Management has identified certain key suppliers and customers and is currently
performing an assessment on the state of readiness and/or compliance of those
key suppliers and customers.  Management expects that completion of its Year
2000 compliance project will result in additional expenditures of approximately
$80,000.  To date, the Company has spent approximately $40,000 to become Year
2000 compliant.  Coyote's failure to resolve the Year 2000 Issue before December
31, 1999 could result in system failures or miscalculations causing disruption
in operations including, among other things, an inability to process
transactions, send invoices, send and/or receive e-mail and voice mail, or
engage in similar normal business activities.  Additionally, failure of third
parties upon whom the Company's business relies to timely remediate their Year
2000 Issues could result in disruptions in the supply of parts and materials,
late, missed or unapplied payments, disruptions in order processing and other
general problems related to their daily operation. While Coyote believes its
Year 2000 compliance actions will adequately address its internal Year 2000
Issue, until Coyote completes its assessment of its suppliers and customers, the
overall risks cannot be accurately described and quantified, and there can be no
guarantee that the Year 2000 Issue will not have a material adverse effect on
the Company.  Coyote has not, to date, implemented a Year 2000 contingency plan.
Coyote's goal is to have the major Year 2000 Issues resolved by September 1,
1999. Final verification and validation is scheduled to occur by October 1999.

LIQUIDITY AND CAPITAL RESOURCES

   As of  June 30, 1999, Coyote had an accumulated deficit of $31,786,000
compared to an accumulated deficit of $19,188,000 at December 31, 1998.  Net
loss for the six months ended June 30, 1999 was $12,598,000, compared to income
of $520,000 for the comparable period of 1998.  As of June 30, 1999, the Company
had a working capital deficit of $16,798,000.

   As of June 30, 1999, Coyote had eight outstanding notes payable.  The notes
are broken out by operating entity and discussed below.

                                       12
<PAGE>

PART I.   FINANCIAL INFORMATION

ITEM 2.   MANAGEMENT'S DISCUSSION AND ANALYSIS OF FINANCIAL CONDITION AND
          RESULTS OF OPERATIONS (CONTINUED).


Parent

   As of March 19, 1998, Coyote entered into a $6,000,000 Promissory Note (the
"Note") and Loan Agreement, as amended December 30, 1998, (the "Loan Agreement")
with Paragon Coyote Texas Ltd. ("Paragon").
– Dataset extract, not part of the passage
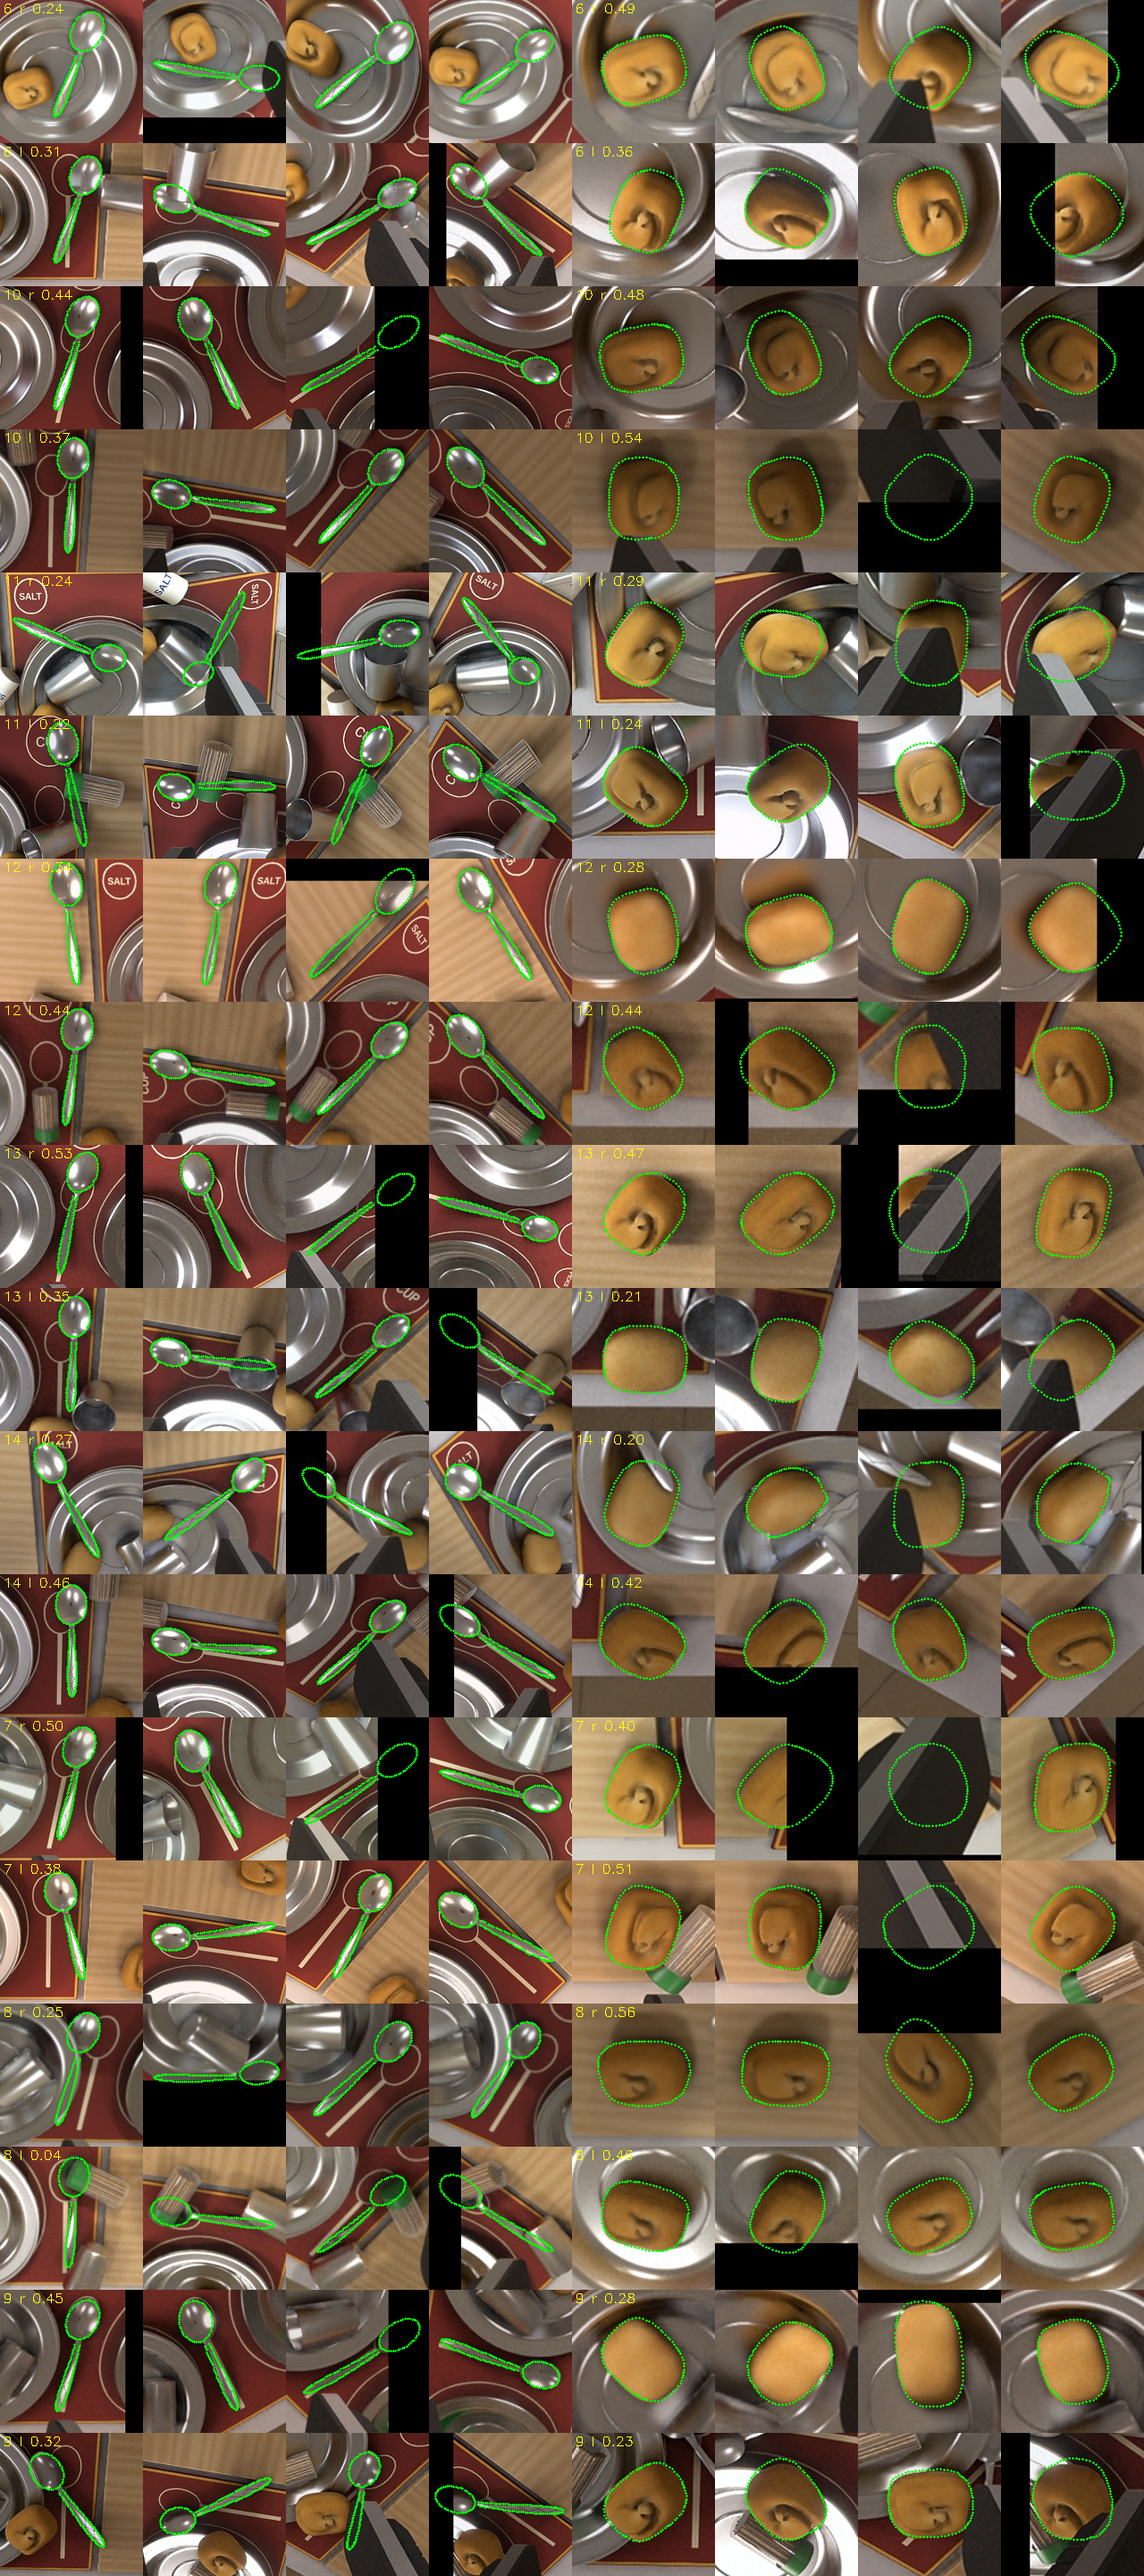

Paragon is an unrelated third party
to Coyote, although as a condition of the Loan Agreement, the Coyote Board of
Directors appointed Mr. Mark Pappas, the president of the general partner of
Paragon, to the Company's Board of Directors, a capacity in which he currently
serves. In the ordinary course of business, this loan is due September 19, 1999.
Interest is payable quarterly at an interest rate of 12% per year. The Company
has not made its last two quarterly interest payments which total $360,000 and
as a result is in default on the note. The Company is in discussion with the
lender to have the past due interest and the principal on the note extended
beyond the September 19, 1999 due date.

   Under the Loan Agreement, Coyote issued Paragon 163,265 shares of Coyote
common stock as of March 19, 1998, which represented $1,000,000 divided by the
closing price of the common stock on the Nasdaq Small Cap Market on the day
immediately preceding the closing of the loan. The Loan Agreement provides that
the Company shall issue to Paragon such additional number of shares of Coyote
common stock, as are necessary to make the aggregate value of all shares of
common stock issued equal $1,000,000 on March 19, 1999, which was subsequently
amended to December 30, 1998, upon maturity of the loan and upon the prepayment,
of the loan. Pursuant to this formula, and based on a December 29, 1998 closing
price of the common stock on the Nasdaq Small Cap Market of $3.25 per share,
Coyote issued Paragon an additional 144,427 shares of the Company's common stock
effective December 30, 1998. The Company may be required to issue Paragon
additional shares of common stock at the maturity date (September 19, 1999) and
on any date that the Note is prepaid in full prior to the maturity date.

   The Loan Agreement provides that the Note is secured by 1,430,000 shares of
the Company's common stock owned by Mel Stonebraker, Director, and by 1,170,000
shares of the Coyote's common stock owned by Jim Probst, President and Chief
Executive Officer. Under the Loan Agreement, Messrs. Stonebraker and Probst
retain the power to vote their shares of Coyote common stock as long as Coyote
is not in default under the Loan Agreement.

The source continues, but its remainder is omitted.